Pilot and Feasibility Study of Hematopoietic Stem Cell Gene Transfer for the Wiskott-Aldrich Syndrome

Wiskott-Aldrich syndrome (WAS) (OMIM 301000) is a rare X-linked immunodeficiency caused by mutations in a single gene, WAS, mapping to Xp11.22-Xp11.3 and coding for the Wiskott-Aldrich Syndrome Protein (WASP) 1. WASP is a critical regulator of actin signaling with expression limited to hematopoietic cells, and thus is required for multiple functions including T cell activation, dendritic cell migration and podosome formation, and B cell terminal development and function. WAS is characterized by microthrombocytopenia, recurrent infections, eczema and associated with a high incidence of auto-immunity and of lymphoid malignancies. Classic or severe WAS, is generally observed in patients with nonsense mutations or insertions/deletions resulting in frameshift or splice-site mutations or missense mutations and resulting in unstable protein 2. With few exceptions, WASP-negative patients have classical disease. Affected patients have a severely reduced life expectancy.
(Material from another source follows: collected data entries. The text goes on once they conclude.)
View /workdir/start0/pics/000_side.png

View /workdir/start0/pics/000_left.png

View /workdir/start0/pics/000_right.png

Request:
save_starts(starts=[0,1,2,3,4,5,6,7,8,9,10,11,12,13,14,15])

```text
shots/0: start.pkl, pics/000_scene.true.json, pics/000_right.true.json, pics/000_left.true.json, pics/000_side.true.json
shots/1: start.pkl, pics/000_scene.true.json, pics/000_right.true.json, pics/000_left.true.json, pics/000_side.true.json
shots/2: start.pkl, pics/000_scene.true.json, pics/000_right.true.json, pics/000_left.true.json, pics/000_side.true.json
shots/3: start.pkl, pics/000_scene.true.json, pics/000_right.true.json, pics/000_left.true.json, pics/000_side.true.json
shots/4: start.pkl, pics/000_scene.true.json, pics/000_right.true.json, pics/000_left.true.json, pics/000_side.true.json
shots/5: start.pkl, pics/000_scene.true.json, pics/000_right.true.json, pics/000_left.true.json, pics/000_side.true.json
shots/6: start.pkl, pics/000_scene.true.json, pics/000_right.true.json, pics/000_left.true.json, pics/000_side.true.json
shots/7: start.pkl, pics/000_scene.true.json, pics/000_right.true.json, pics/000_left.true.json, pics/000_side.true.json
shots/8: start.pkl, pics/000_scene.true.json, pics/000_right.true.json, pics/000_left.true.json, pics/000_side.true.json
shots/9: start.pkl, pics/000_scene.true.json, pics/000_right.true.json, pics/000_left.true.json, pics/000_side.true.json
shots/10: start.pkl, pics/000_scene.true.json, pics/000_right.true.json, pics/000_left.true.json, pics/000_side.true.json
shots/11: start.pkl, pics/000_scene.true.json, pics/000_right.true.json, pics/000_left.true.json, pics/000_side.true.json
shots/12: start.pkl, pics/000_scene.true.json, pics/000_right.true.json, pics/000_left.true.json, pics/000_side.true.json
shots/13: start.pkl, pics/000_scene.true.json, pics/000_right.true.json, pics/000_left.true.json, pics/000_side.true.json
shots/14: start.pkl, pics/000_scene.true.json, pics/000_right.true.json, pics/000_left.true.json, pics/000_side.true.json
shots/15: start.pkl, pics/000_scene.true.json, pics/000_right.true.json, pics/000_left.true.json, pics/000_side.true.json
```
Currently, the only curative option for WAS patients is hematopoietic stem cell transplantation (HSCT). This treatment is most successful when an HLA-identical sibling or matched unrelated donor is available and results in correction of microthrombocytopenia and immune dysfunction, even when stable mixed chimerism occurs. However, even patients undergoing matched HSCT can suffer from considerable morbidity and mortality due to graft versus host disease (GVHD) and many patients lack an HLA-identical donor. The outcome of mismatched related HSCT is consistently poor with survival of approximately 50%. Gene transfer is an attractive alternative treatment for WAS. Successful gene transfer using autologous gene-corrected HSC would overcome clinical complications linked to GVHD and its treatment. Furthermore, in contrast to allogeneic HSCT, gene transfer would not be limited by the availability of compatible donors. Several lines of evidence indicate that partial reconstitution with gene corrected cells may be sufficient to ameliorate the disease.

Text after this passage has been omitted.